You have likely heard the term “filibuster”
thrown around a lot over the last couple of weeks. It is a word that isn’t used much outside of D.C., but it is important to you as the resident
of a small, rural state.
The filibuster is a procedural tool used in the Senate to pump the brakes on a piece of
legislation that the minority party finds troubling. It raises the threshold for passage of a bill to 60 votes as opposed to a simple majority of 50
votes. Use of the filibuster forces senators from both parties to reach a compromise on an issue.
In order to form a
more perfect union, our Founding Fathers gave us a government that filters the will of the majority through a deliberative process of amendment and
debate.
The filibuster was created to protect the voice of the minority – to make sure that one party did not have
unilateral rule over every decision, and to slow down the process and force debate on important policy changes.
The
filibuster sets the Senate apart. In the House of Representatives, it is all about majority rule. The Founders intended the Senate to be the
“cooling saucer” of the legislative branch – the body that paused and took time to consider how the majority’s actions would
affect the minority. The filibuster is an important method to accomplish that.

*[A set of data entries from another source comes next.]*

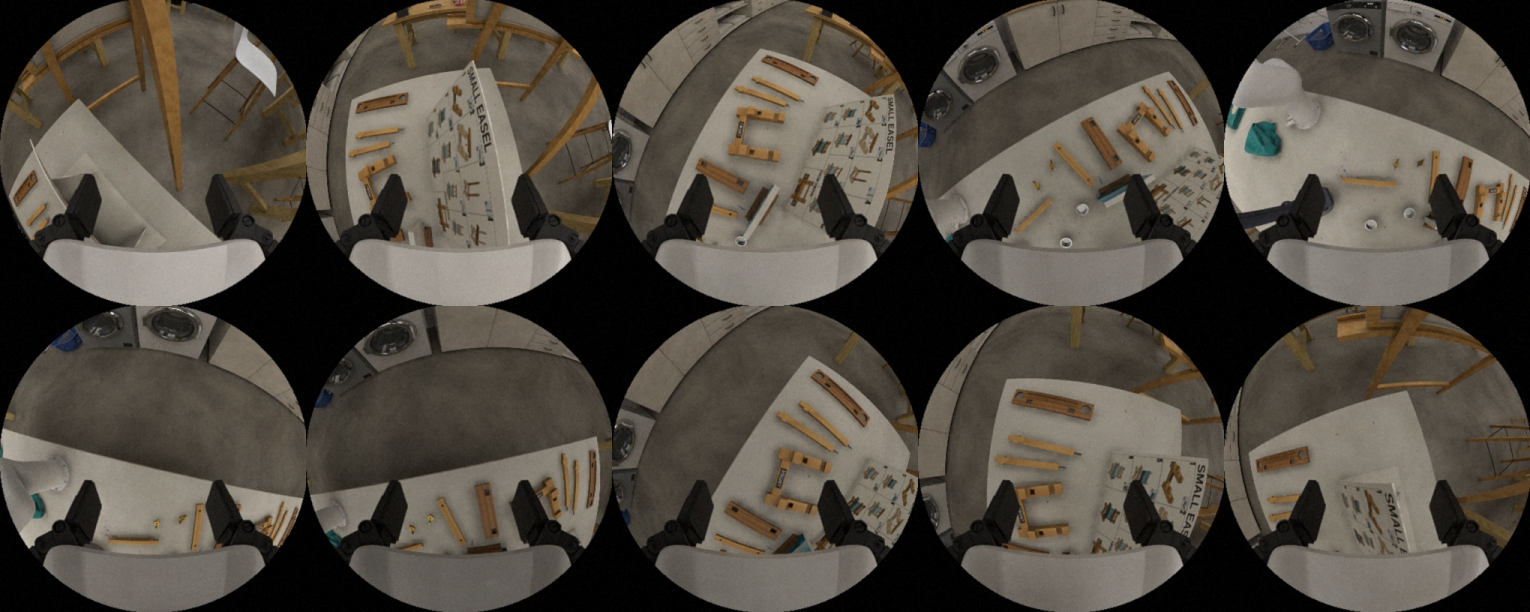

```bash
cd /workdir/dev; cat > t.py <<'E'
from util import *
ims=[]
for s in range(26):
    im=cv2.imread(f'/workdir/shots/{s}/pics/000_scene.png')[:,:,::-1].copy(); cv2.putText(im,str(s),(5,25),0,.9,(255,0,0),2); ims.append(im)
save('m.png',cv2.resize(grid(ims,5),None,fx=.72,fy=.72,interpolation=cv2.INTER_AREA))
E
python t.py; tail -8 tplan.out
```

Simply put, the filibuster gives
the party not in power a voice to speak for forgotten Americans and for small states like Wyoming. Democrats have relied on the filibuster heavily in
years they were in the minority, as have Republicans. However, it’s shocking to me that Democrats have so dramatically changed their tune on the
filibuster.
Our country is divided right now. If we want a more perfect union than we have today, we need more
compromise, not less. This is why we have institutional norms, like the filibuster. When one party starts tearing up norms to achieve a partisan goal,
they might gain in the short term, but they do irreversible, lasting damage to our institutions.
Our Founders
understood that the ends do not always justify the means. That’s why we have the separation of powers, two chambers of Congress, and the Bill of
Rights.
Right now, we need to choose the harder right over the easier wrong. Compromise is hard, but the American people
have placed a great deal of faith in each of us to get it done.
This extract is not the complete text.